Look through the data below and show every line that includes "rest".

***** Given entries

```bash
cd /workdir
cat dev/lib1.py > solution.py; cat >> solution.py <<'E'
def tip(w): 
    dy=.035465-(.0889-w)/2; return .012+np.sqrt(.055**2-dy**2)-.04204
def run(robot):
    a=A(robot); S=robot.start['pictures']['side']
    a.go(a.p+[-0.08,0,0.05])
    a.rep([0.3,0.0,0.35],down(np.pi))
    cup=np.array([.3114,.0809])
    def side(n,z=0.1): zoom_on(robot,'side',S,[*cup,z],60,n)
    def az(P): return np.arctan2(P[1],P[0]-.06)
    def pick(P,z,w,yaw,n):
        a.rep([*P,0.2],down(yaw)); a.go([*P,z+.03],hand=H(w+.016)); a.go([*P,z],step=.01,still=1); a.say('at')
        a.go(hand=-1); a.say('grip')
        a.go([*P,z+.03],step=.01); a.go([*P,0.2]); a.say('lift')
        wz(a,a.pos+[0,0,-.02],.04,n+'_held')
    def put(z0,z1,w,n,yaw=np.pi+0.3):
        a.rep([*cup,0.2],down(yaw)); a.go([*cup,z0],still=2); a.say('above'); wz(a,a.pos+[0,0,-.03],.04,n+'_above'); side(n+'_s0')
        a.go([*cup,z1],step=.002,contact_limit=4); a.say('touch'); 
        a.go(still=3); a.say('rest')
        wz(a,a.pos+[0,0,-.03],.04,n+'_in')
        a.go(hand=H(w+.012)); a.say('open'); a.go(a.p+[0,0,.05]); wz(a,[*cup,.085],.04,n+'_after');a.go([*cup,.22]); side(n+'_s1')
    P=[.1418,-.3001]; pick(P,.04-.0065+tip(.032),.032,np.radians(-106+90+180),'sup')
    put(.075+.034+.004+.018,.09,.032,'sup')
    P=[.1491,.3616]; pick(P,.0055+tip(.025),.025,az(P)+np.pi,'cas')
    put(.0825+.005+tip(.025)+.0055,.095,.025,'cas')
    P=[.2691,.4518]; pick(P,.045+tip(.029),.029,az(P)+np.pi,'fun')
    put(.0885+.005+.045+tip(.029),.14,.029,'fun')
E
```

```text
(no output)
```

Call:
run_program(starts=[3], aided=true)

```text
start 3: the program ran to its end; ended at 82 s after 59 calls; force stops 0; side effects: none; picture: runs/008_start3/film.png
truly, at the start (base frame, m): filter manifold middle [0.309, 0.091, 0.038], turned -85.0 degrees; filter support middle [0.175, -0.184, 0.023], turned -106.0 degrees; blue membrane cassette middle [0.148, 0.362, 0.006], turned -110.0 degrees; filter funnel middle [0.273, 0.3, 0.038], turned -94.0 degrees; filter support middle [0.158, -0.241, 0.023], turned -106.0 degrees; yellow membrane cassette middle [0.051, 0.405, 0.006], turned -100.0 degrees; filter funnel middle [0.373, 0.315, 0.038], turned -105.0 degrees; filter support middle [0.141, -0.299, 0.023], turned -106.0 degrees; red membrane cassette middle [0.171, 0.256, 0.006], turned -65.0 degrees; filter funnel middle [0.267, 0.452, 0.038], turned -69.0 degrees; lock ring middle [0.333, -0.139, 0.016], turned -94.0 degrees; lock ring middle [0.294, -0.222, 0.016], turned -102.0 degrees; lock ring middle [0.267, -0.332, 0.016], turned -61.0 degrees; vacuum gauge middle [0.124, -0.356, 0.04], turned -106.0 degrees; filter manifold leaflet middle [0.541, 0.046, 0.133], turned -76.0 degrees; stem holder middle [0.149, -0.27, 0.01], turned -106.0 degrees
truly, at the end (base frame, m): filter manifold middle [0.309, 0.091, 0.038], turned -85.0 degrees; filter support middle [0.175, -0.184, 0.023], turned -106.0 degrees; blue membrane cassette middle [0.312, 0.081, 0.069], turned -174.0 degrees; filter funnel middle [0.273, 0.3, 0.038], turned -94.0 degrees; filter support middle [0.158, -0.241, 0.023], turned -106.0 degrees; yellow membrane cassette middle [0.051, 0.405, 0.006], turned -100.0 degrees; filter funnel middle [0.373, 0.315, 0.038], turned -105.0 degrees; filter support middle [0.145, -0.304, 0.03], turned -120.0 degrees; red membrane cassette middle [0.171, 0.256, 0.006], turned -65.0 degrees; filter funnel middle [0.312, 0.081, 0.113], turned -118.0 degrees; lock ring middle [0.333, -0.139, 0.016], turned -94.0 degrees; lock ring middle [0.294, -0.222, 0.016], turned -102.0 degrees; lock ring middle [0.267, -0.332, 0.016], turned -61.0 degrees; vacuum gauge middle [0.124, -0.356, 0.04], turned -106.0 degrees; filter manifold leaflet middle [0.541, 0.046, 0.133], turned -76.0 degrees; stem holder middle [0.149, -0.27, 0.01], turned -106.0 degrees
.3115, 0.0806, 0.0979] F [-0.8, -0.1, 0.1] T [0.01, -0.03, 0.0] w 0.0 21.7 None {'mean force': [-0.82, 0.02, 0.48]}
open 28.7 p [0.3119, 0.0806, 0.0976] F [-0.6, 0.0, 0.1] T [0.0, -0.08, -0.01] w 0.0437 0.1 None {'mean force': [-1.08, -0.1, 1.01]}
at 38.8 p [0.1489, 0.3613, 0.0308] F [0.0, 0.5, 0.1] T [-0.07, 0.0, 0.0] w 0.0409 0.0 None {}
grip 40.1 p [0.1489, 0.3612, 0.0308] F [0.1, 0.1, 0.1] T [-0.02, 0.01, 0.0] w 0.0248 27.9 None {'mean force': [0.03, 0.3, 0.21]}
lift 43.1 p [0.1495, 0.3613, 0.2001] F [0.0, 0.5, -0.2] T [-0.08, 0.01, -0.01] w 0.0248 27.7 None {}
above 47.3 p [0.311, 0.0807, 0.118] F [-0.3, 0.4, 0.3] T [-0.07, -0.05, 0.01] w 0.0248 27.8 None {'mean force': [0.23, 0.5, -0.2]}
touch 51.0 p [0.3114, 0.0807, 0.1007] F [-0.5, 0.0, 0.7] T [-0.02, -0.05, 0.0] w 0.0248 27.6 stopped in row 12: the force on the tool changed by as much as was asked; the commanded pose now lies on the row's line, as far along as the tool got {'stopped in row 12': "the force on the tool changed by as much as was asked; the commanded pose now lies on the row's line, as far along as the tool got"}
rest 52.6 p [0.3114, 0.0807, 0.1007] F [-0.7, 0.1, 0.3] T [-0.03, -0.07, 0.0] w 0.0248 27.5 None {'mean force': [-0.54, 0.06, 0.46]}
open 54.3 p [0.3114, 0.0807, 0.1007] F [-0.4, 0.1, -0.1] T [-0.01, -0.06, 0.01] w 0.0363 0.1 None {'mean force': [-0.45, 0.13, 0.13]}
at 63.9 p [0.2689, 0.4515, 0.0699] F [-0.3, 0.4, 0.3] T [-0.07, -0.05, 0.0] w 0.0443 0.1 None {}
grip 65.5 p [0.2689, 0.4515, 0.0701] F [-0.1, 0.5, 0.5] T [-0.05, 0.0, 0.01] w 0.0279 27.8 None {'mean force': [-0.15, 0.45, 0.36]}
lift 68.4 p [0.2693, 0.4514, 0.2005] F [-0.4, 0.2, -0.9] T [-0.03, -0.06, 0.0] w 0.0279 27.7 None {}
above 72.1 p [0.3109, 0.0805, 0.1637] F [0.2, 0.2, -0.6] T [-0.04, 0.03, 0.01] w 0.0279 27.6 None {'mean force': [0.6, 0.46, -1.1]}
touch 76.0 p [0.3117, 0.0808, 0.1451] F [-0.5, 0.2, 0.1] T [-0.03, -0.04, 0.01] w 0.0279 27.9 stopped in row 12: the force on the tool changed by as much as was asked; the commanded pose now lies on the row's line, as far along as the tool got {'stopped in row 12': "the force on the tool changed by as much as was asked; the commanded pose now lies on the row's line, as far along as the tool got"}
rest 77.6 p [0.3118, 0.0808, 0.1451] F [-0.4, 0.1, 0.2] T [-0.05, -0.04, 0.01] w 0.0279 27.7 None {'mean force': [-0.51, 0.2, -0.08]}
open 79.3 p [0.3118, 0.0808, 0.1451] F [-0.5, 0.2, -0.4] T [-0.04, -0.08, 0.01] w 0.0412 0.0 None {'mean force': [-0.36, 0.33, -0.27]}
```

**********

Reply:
        a.go(still=3); a.say('rest')
rest 52.6 p [0.3114, 0.0807, 0.1007] F [-0.7, 0.1, 0.3] T [-0.03, -0.07, 0.0] w 0.0248 27.5 None {'mean force': [-0.54, 0.06, 0.46]}
rest 77.6 p [0.3118, 0.0808, 0.1451] F [-0.4, 0.1, 0.2] T [-0.05, -0.04, 0.01] w 0.0279 27.7 None {'mean force': [-0.51, 0.2, -0.08]}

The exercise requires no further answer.